7. DIFERENCIAR LUTO COMPLICADO DE SAUDÁVEL 
O luto é um processo natural de adaptação a uma perda significativa, seja ela decorrente de morte, divórcio, perda de emprego, 
entre outras situações que envolvem a separação ou mudança de um papel importante na vida de alguém. É comum que esse 
processo seja acompanhado de sentimentos de tristeza, saudade, raiva, culpa e até mesmo alívio. 
O luto saudável é um processo natural de dor e adaptação que, com o tempo, permite que o indivíduo aceite a perda e siga em 
frente com sua vida. Geralmente, as pessoas conseguem enfrentar a perda com recursos emocionais e sociais adequados, como 
apoio familiar e de amigos, e voltam a se engajar em atividades de rotina e em relacionamentos significativos. 
Já o luto complicado é uma forma mais intensa e prolongada de luto, que pode impedir a adaptação saudável do indivíduo após 
uma perda significativa. O luto complicado é caracterizado por um conjunto de sintomas que persistem além do período normal 
de luto, e podem incluir: 
• Sentimentos intensos de culpa, vergonha ou desesperança; 
• Dificuldade em se adaptar à vida sem o ente querido ou à nova situação; 
• Sentimentos de isolamento social e emocional; 
• Sintomas físicos persistentes, como fadiga, insônia e perda de apetite; 
• Pensamentos recorrentes sobre a morte ou a perda; 
• Negação persistente da perda; 
• Dificuldade em manter relacionamentos significativos ou atividades cotidianas. 
O luto complicado pode afetar negativamente a qualidade de vida do indivíduo, sua saúde mental e física, bem como seus 
relacionamentos pessoais e profissionais.
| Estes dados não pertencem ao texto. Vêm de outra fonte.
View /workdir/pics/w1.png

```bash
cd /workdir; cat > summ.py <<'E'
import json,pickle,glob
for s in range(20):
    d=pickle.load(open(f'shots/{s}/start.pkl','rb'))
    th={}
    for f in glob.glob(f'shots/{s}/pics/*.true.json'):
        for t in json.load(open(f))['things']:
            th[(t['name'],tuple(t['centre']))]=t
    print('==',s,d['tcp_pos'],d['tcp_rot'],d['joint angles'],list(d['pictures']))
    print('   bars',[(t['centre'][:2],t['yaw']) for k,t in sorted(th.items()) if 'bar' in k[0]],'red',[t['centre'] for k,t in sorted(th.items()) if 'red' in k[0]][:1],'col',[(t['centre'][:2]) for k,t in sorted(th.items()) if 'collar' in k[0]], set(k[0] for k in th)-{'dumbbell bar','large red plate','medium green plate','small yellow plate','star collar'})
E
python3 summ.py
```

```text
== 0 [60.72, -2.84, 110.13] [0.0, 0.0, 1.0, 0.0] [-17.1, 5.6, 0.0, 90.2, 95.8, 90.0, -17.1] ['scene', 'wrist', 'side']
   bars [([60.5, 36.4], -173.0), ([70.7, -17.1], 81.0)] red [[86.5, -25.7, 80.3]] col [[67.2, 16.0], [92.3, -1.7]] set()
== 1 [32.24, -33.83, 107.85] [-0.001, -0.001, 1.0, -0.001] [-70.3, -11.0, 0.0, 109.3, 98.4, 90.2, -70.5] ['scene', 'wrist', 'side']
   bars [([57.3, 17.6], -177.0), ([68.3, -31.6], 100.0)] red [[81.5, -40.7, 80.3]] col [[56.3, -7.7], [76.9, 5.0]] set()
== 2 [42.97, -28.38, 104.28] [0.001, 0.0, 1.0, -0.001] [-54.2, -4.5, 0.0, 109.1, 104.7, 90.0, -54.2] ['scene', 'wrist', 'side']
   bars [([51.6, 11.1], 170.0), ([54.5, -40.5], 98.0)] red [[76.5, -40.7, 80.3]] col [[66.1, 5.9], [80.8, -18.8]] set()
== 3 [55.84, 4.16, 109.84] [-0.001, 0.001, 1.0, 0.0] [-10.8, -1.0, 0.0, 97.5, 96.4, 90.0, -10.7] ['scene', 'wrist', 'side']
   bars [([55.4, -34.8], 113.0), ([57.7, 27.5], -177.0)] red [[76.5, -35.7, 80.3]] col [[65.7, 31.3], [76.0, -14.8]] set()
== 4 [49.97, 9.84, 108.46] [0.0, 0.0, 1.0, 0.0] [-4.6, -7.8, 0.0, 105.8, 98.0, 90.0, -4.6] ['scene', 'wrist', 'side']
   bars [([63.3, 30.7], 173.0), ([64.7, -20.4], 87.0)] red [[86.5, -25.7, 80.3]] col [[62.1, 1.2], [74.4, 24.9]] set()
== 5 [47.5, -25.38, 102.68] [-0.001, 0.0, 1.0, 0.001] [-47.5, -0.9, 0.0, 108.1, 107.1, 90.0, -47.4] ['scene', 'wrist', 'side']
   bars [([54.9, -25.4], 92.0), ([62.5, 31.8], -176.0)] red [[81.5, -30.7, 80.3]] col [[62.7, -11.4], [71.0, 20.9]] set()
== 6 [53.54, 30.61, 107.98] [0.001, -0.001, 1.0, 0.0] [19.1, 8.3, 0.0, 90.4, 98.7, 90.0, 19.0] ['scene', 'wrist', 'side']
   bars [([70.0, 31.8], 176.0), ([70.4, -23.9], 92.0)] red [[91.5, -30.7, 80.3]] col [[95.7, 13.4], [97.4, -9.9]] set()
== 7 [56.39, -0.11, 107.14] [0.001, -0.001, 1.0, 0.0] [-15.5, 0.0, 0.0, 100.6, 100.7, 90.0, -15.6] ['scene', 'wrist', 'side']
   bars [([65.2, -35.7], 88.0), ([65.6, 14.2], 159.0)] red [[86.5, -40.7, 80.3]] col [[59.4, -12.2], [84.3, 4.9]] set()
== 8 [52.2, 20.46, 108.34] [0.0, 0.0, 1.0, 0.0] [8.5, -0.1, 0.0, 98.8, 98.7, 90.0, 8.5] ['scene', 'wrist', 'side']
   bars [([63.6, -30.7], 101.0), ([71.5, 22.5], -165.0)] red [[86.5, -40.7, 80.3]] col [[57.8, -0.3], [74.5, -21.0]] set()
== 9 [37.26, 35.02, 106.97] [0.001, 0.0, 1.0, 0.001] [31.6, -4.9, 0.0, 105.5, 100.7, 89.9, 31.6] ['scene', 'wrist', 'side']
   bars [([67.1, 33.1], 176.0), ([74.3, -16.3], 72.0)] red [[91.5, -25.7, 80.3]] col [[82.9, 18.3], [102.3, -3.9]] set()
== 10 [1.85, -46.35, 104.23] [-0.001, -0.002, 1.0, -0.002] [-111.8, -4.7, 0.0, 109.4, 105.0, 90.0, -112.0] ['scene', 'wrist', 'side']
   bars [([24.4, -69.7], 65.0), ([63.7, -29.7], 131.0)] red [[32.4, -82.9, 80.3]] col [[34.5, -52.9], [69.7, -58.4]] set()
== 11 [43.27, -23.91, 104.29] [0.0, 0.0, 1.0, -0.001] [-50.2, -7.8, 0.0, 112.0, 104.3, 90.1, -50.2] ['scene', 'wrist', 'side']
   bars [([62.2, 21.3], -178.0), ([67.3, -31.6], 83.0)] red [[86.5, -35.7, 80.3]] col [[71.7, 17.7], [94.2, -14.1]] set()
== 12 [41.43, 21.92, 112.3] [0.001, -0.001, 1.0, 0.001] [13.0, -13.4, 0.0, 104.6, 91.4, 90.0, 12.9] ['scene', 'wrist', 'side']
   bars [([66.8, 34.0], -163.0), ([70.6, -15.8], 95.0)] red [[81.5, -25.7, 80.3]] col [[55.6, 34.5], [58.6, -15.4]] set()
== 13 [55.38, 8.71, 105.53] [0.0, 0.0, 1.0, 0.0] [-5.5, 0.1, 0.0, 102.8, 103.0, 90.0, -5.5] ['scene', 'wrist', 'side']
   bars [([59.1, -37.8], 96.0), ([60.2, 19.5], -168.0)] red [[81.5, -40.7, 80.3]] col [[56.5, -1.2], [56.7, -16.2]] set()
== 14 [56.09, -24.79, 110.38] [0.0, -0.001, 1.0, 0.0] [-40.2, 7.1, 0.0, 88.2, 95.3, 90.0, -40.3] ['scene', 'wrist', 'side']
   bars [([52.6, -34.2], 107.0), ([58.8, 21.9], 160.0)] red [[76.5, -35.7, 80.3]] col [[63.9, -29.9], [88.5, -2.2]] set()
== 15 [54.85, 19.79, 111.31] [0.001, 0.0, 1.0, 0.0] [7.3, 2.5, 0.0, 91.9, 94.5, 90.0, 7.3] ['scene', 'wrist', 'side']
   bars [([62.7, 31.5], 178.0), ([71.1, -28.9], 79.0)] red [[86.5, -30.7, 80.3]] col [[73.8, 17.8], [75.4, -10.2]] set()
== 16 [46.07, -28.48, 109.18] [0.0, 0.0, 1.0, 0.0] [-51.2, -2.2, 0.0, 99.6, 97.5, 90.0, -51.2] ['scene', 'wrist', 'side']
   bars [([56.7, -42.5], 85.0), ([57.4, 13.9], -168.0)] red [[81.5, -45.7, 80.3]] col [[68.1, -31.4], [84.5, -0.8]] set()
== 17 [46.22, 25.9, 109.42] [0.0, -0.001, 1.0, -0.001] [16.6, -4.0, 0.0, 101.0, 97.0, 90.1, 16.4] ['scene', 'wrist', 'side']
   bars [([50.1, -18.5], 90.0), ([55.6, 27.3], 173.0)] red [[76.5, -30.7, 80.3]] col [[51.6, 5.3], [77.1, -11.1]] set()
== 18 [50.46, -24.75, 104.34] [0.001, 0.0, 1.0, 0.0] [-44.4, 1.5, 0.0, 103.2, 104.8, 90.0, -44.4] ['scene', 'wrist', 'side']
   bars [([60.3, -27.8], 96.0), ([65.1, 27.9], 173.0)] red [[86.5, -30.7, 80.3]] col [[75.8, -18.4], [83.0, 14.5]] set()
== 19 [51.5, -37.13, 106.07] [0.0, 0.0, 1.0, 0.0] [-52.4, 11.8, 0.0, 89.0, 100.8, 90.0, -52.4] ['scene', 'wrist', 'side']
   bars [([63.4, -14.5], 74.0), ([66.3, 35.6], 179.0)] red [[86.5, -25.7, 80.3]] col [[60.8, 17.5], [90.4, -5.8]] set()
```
É importante buscar ajuda profissional quando os sintomas persistem e interferem nas 
atividades cotidianas e relacionamentos. A terapia e o apoio emocional podem ajudar o indivíduo a superar o luto complicado e 
a se adaptar à nova realidade após a perda significativa. 
As fases do luto são um modelo teórico que descreve o processo de adaptação emocional e psicológica a uma perda 
significativa. Embora essa teoria tenha sido criticada por simplificar um processo complexo e variável, muitas pessoas relatam 
ter passado por algumas das etapas descritas. 
As fases do luto, de acordo com a teoria de Kübler-Ross, são: 
1. Negação: A primeira fase do luto pode ser caracterizada pela negação da realidade da perda. A pessoa pode se recusar 
a aceitar o que aconteceu e negar que a perda ocorreu. Esse mecanismo pode servir como uma forma temporária de 
proteção emocional. 
2. Raiva: A fase seguinte é marcada por sentimentos de raiva e frustração. A pessoa pode se sentir irritada, culpada e/ou 
deslocada. Esses sentimentos podem ser direcionados para si mesmo, para outras pessoas ou até mesmo para a pessoa 
que morreu. 
3. Barganha: A terceira fase envolve tentativas de negociação para tentar reverter a perda. A pessoa pode fazer 
promessas para si mesma ou para a vida em geral, buscando uma forma de evitar ou mitigar a dor da perda. 
4. Depressão: A quarta fase é marcada por uma profunda tristeza e desespero. A pessoa pode se sentir desolada, sem 
esperança e sem energia para realizar atividades cotidianas. Essa fase pode ser a mais longa e difícil do processo de 
luto. 
 
7 NICOLE MALHEIROS – MEDICINA 2023.1 - HUMANIDADES 
5. Aceitação: A última fase do luto envolve a aceitação da perda e a capacidade de se adaptar a uma nova realidade. A 
pessoa pode começar a se engajar em atividades cotidianas novamente, ter esperança para o futuro e se lembrar do 
ente querido sem que isso cause tanta dor. 
Vale lembrarque o processo de luto é complexo e individualizado. Nem todas as pessoas passam por todas as fases 
descritas, e algumas pessoas podem experimentar sentimentos e comportamentos que não estão incluídos nessas etapas. É 
importante ter em mente que não existe uma maneira "certa" ou "errada" de lidar com a perda, e que cada pessoa tem seu 
próprio tempo e maneira de se adaptar a uma perda significativa.